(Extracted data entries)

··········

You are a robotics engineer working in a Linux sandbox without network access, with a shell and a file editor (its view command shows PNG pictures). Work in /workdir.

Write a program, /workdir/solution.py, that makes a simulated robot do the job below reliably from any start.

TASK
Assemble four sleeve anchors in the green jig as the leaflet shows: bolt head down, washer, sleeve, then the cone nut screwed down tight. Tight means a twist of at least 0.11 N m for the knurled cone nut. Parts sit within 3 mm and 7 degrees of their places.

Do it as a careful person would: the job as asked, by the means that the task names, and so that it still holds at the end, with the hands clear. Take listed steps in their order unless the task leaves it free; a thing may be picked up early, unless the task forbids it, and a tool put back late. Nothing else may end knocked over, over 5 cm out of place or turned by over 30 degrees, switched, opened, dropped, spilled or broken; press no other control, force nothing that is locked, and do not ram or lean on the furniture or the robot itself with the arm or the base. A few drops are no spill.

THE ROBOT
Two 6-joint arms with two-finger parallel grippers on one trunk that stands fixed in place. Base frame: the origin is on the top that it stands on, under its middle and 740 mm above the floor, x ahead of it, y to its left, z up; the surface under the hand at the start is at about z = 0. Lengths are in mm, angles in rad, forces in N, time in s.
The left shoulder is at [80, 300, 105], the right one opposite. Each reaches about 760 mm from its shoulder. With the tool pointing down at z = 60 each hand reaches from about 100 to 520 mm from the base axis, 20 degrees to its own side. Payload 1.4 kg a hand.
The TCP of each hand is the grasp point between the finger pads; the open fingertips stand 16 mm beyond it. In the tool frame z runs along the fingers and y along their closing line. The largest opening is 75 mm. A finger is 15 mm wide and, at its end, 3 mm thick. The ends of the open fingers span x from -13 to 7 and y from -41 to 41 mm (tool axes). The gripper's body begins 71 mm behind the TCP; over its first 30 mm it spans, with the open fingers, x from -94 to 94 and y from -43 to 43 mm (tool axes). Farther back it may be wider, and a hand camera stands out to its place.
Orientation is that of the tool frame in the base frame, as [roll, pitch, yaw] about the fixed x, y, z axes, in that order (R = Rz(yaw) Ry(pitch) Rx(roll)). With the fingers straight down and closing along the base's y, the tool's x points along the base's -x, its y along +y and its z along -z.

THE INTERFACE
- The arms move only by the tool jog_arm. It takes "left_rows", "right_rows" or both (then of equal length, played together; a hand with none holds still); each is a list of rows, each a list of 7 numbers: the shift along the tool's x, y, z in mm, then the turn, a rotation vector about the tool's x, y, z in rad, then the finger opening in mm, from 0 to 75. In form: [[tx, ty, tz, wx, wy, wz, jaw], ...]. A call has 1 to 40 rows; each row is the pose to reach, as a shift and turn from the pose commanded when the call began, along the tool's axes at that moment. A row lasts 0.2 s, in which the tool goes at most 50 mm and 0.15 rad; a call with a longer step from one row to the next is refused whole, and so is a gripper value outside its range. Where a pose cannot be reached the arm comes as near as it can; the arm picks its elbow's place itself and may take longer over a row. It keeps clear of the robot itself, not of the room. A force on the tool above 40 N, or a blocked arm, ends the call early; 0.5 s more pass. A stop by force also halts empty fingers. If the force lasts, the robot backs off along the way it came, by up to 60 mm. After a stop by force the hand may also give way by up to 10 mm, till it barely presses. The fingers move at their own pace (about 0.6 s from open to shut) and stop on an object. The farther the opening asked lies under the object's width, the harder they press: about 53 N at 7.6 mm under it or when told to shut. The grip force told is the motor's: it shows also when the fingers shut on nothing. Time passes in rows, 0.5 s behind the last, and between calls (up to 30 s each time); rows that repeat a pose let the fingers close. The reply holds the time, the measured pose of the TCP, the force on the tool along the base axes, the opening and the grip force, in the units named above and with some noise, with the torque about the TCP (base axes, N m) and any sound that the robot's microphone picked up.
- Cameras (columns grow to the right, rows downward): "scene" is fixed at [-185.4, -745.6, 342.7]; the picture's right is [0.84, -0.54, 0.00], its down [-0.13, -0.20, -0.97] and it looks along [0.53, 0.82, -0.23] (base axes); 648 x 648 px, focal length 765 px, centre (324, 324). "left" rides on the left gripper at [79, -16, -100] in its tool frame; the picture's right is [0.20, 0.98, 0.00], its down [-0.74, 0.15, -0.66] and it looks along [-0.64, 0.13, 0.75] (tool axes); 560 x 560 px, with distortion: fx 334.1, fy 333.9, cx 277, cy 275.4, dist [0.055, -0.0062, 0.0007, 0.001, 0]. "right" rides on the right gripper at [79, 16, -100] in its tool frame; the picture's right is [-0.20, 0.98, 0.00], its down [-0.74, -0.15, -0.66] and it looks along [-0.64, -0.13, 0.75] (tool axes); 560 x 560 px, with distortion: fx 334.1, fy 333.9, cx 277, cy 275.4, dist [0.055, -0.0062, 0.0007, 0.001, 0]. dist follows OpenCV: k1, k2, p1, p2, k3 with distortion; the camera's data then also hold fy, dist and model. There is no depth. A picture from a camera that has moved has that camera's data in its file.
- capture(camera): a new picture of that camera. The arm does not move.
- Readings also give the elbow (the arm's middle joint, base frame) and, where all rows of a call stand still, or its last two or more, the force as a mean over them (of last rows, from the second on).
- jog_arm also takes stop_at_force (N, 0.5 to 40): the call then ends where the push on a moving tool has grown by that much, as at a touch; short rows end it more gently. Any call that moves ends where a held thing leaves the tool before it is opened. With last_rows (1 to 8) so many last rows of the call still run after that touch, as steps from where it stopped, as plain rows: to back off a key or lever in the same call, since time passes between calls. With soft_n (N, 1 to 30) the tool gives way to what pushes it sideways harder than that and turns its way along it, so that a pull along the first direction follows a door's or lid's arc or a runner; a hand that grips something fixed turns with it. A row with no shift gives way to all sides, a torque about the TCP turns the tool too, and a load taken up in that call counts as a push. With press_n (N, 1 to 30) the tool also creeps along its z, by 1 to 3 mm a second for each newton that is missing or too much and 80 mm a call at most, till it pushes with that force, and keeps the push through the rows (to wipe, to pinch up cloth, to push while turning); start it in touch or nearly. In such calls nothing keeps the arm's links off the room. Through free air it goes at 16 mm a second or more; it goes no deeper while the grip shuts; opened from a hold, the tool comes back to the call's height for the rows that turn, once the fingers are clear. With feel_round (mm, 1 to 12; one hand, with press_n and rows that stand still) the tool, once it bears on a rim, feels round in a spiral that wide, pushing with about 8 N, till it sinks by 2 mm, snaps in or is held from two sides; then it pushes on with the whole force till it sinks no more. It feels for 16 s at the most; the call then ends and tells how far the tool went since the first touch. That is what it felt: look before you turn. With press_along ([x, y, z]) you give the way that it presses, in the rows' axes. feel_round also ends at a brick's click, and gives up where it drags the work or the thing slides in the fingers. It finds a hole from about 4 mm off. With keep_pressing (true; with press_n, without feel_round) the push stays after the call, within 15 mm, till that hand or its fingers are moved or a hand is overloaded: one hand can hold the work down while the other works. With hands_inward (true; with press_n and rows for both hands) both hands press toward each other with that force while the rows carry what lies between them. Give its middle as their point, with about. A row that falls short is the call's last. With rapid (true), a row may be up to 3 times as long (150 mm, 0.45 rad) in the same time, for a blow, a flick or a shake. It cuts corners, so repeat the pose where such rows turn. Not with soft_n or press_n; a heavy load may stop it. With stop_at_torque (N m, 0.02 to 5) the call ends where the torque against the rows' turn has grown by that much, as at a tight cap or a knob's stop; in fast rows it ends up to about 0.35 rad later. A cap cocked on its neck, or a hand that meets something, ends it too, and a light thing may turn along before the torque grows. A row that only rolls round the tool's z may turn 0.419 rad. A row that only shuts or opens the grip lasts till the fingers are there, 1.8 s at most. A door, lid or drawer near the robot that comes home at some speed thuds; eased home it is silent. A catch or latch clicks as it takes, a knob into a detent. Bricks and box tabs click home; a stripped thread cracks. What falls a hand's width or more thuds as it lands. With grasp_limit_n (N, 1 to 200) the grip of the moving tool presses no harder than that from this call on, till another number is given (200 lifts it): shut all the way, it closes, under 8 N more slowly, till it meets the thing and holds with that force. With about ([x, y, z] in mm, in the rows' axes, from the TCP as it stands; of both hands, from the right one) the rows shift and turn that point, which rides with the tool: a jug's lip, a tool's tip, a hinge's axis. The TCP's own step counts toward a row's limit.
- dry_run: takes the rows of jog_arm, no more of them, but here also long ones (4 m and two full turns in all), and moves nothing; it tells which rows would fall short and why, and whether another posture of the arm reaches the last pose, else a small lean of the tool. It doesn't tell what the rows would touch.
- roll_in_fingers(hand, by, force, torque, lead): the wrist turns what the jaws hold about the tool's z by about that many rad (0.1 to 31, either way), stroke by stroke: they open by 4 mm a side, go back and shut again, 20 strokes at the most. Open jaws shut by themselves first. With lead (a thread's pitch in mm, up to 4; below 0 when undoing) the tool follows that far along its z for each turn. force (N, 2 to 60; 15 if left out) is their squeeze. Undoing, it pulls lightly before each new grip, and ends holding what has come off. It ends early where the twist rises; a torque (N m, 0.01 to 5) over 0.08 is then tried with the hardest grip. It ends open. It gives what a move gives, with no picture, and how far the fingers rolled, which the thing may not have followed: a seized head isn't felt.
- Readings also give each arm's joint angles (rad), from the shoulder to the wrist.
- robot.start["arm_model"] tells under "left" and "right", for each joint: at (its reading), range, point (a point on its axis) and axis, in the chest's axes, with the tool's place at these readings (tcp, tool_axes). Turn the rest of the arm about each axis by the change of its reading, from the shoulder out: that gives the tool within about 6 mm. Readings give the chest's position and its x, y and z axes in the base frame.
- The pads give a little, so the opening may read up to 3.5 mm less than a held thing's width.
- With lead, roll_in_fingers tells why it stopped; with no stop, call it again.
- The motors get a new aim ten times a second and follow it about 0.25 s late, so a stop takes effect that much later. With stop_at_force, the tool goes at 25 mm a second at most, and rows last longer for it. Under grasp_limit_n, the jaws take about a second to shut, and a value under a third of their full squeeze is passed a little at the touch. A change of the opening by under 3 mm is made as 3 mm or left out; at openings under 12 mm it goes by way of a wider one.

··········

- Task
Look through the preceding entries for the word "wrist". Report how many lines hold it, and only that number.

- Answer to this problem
2